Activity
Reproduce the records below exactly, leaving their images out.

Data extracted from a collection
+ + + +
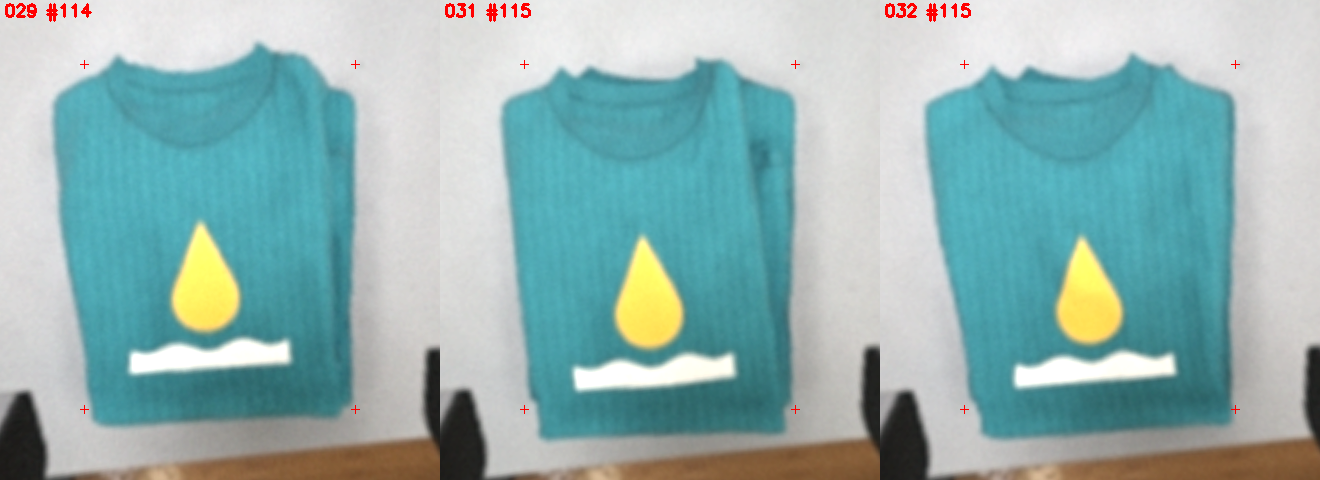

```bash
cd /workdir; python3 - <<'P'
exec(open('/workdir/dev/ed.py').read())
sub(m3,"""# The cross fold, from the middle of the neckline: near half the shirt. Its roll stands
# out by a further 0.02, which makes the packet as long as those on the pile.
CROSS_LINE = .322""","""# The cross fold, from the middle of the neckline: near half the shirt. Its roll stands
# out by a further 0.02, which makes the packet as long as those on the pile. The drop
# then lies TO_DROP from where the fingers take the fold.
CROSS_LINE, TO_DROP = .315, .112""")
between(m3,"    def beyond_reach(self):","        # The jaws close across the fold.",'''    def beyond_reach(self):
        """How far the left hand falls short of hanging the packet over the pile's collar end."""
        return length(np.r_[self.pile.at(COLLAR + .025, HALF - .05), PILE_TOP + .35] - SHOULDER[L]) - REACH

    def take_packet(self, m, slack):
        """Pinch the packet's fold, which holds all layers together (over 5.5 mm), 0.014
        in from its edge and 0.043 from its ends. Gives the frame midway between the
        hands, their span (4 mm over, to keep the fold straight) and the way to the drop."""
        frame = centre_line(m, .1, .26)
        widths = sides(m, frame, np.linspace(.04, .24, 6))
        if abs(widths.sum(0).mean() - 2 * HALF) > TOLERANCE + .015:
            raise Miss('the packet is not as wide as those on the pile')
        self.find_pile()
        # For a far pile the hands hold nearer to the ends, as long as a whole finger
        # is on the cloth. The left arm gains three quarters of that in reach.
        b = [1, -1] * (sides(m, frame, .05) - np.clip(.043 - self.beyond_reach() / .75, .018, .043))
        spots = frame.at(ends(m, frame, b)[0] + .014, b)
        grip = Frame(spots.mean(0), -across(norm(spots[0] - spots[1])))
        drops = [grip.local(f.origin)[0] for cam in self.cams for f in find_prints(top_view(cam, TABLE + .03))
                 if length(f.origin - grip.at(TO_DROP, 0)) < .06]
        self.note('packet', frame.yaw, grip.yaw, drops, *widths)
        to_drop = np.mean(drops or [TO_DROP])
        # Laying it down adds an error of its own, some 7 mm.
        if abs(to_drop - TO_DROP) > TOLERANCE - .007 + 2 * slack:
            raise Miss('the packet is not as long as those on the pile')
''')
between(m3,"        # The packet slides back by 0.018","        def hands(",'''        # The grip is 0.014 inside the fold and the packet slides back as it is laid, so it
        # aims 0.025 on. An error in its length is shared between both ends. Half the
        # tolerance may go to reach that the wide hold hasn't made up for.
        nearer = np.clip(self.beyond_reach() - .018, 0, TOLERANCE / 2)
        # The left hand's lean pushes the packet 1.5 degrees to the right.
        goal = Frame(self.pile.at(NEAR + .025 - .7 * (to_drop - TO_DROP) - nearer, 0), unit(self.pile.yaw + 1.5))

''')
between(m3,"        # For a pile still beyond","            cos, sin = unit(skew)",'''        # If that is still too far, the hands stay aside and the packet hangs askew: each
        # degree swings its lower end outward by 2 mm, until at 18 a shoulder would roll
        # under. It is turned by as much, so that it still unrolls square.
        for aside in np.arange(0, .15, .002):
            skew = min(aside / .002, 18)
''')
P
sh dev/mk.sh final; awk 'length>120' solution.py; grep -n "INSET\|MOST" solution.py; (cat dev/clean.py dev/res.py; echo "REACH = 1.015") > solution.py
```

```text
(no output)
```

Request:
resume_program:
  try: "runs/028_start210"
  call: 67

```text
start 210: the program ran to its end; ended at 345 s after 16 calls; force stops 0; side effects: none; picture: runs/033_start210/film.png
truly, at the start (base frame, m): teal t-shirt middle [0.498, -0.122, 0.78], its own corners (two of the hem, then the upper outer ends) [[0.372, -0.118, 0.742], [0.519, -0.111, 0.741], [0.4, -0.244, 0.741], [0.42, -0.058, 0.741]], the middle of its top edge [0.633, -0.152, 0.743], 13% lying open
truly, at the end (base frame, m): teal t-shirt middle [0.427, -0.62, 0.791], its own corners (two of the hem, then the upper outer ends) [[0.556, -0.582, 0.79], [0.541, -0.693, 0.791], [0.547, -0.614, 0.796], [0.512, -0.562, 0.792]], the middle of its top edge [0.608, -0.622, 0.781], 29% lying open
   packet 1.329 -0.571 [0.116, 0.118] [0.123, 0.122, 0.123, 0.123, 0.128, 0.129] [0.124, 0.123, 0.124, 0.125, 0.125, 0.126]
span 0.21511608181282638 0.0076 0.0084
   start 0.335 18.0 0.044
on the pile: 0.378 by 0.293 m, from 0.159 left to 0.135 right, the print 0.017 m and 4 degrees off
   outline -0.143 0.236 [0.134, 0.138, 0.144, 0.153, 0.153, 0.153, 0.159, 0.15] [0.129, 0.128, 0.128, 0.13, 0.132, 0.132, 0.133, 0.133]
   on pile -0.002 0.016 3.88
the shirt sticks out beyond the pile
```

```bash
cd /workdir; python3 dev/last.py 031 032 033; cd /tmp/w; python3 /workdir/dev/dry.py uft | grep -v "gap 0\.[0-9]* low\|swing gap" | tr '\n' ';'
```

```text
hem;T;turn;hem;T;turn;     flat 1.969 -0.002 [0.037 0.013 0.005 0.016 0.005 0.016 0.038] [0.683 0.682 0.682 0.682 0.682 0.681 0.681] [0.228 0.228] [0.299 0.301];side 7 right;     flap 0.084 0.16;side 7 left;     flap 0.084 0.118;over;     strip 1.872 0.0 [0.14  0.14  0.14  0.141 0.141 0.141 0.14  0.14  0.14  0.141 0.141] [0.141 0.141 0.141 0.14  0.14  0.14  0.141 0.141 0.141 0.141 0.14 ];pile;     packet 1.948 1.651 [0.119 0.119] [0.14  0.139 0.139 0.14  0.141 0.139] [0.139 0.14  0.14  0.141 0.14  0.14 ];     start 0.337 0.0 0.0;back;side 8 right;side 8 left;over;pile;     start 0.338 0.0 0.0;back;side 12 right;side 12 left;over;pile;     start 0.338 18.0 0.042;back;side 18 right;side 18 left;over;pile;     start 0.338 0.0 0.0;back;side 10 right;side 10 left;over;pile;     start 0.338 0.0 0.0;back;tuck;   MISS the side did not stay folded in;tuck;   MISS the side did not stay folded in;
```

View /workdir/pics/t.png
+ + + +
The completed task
```bash
cd /workdir; python3 - <<'P'
exec(open('/workdir/dev/ed.py').read())
sub(m3,"""# The cross fold, from the middle of the neckline: near half the shirt. Its roll stands
# out by a further 0.02, which makes the packet as long as those on the pile.
CROSS_LINE = .322""","""# The cross fold, from the middle of the neckline: near half the shirt. Its roll stands
# out by a further 0.02, which makes the packet as long as those on the pile. The drop
# then lies TO_DROP from where the fingers take the fold.
CROSS_LINE, TO_DROP = .315, .112""")
between(m3,"    def beyond_reach(self):","        # The jaws close across the fold.",'''    def beyond_reach(self):
        """How far the left hand falls short of hanging the packet over the pile's collar end."""
        return length(np.r_[self.pile.at(COLLAR + .025, HALF - .05), PILE_TOP + .35] - SHOULDER[L]) - REACH

    def take_packet(self, m, slack):
        """Pinch the packet's fold, which holds all layers together (over 5.5 mm), 0.014
        in from its edge and 0.043 from its ends. Gives the frame midway between the
        hands, their span (4 mm over, to keep the fold straight) and the way to the drop."""
        frame = centre_line(m, .1, .26)
        widths = sides(m, frame, np.linspace(.04, .24, 6))
        if abs(widths.sum(0).mean() - 2 * HALF) > TOLERANCE + .015:
            raise Miss('the packet is not as wide as those on the pile')
        self.find_pile()
        # For a far pile the hands hold nearer to the ends, as long as a whole finger
        # is on the cloth. The left arm gains three quarters of that in reach.
        b = [1, -1] * (sides(m, frame, .05) - np.clip(.043 - self.beyond_reach() / .75, .018, .043))
        spots = frame.at(ends(m, frame, b)[0] + .014, b)
        grip = Frame(spots.mean(0), -across(norm(spots[0] - spots[1])))
        drops = [grip.local(f.origin)[0] for cam in self.cams for f in find_prints(top_view(cam, TABLE + .03))
                 if length(f.origin - grip.at(TO_DROP, 0)) < .06]
        self.note('packet', frame.yaw, grip.yaw, drops, *widths)
        to_drop = np.mean(drops or [TO_DROP])
        # Laying it down adds an error of its own, some 7 mm.
        if abs(to_drop - TO_DROP) > TOLERANCE - .007 + 2 * slack:
            raise Miss('the packet is not as long as those on the pile')
''')
between(m3,"        # The packet slides back by 0.018","        def hands(",'''        # The grip is 0.014 inside the fold and the packet slides back as it is laid, so it
        # aims 0.025 on. An error in its length is shared between both ends. Half the
        # tolerance may go to reach that the wide hold hasn't made up for.
        nearer = np.clip(self.beyond_reach() - .018, 0, TOLERANCE / 2)
        # The left hand's lean pushes the packet 1.5 degrees to the right.
        goal = Frame(self.pile.at(NEAR + .025 - .7 * (to_drop - TO_DROP) - nearer, 0), unit(self.pile.yaw + 1.5))

''')
between(m3,"        # For a pile still beyond","            cos, sin = unit(skew)",'''        # If that is still too far, the hands stay aside and the packet hangs askew: each
        # degree swings its lower end outward by 2 mm, until at 18 a shoulder would roll
        # under. It is turned by as much, so that it still unrolls square.
        for aside in np.arange(0, .15, .002):
            skew = min(aside / .002, 18)
''')
P
sh dev/mk.sh final; awk 'length>120' solution.py; grep -n "INSET\|MOST" solution.py; (cat dev/clean.py dev/res.py; echo "REACH = 1.015") > solution.py
```

```text
(no output)
```

Request:
resume_program:
  try: "runs/028_start210"
  call: 67

```text
start 210: the program ran to its end; ended at 345 s after 16 calls; force stops 0; side effects: none; picture: runs/033_start210/film.png
truly, at the start (base frame, m): teal t-shirt middle [0.498, -0.122, 0.78], its own corners (two of the hem, then the upper outer ends) [[0.372, -0.118, 0.742], [0.519, -0.111, 0.741], [0.4, -0.244, 0.741], [0.42, -0.058, 0.741]], the middle of its top edge [0.633, -0.152, 0.743], 13% lying open
truly, at the end (base frame, m): teal t-shirt middle [0.427, -0.62, 0.791], its own corners (two of the hem, then the upper outer ends) [[0.556, -0.582, 0.79], [0.541, -0.693, 0.791], [0.547, -0.614, 0.796], [0.512, -0.562, 0.792]], the middle of its top edge [0.608, -0.622, 0.781], 29% lying open
   packet 1.329 -0.571 [0.116, 0.118] [0.123, 0.122, 0.123, 0.123, 0.128, 0.129] [0.124, 0.123, 0.124, 0.125, 0.125, 0.126]
span 0.21511608181282638 0.0076 0.0084
   start 0.335 18.0 0.044
on the pile: 0.378 by 0.293 m, from 0.159 left to 0.135 right, the print 0.017 m and 4 degrees off
   outline -0.143 0.236 [0.134, 0.138, 0.144, 0.153, 0.153, 0.153, 0.159, 0.15] [0.129, 0.128, 0.128, 0.13, 0.132, 0.132, 0.133, 0.133]
   on pile -0.002 0.016 3.88
the shirt sticks out beyond the pile
```

```bash
cd /workdir; python3 dev/last.py 031 032 033; cd /tmp/w; python3 /workdir/dev/dry.py uft | grep -v "gap 0\.[0-9]* low\|swing gap" | tr '\n' ';'
```

```text
hem;T;turn;hem;T;turn;     flat 1.969 -0.002 [0.037 0.013 0.005 0.016 0.005 0.016 0.038] [0.683 0.682 0.682 0.682 0.682 0.681 0.681] [0.228 0.228] [0.299 0.301];side 7 right;     flap 0.084 0.16;side 7 left;     flap 0.084 0.118;over;     strip 1.872 0.0 [0.14  0.14  0.14  0.141 0.141 0.141 0.14  0.14  0.14  0.141 0.141] [0.141 0.141 0.141 0.14  0.14  0.14  0.141 0.141 0.141 0.141 0.14 ];pile;     packet 1.948 1.651 [0.119 0.119] [0.14  0.139 0.139 0.14  0.141 0.139] [0.139 0.14  0.14  0.141 0.14  0.14 ];     start 0.337 0.0 0.0;back;side 8 right;side 8 left;over;pile;     start 0.338 0.0 0.0;back;side 12 right;side 12 left;over;pile;     start 0.338 18.0 0.042;back;side 18 right;side 18 left;over;pile;     start 0.338 0.0 0.0;back;side 10 right;side 10 left;over;pile;     start 0.338 0.0 0.0;back;tuck;   MISS the side did not stay folded in;tuck;   MISS the side did not stay folded in;
```

View /workdir/pics/t.png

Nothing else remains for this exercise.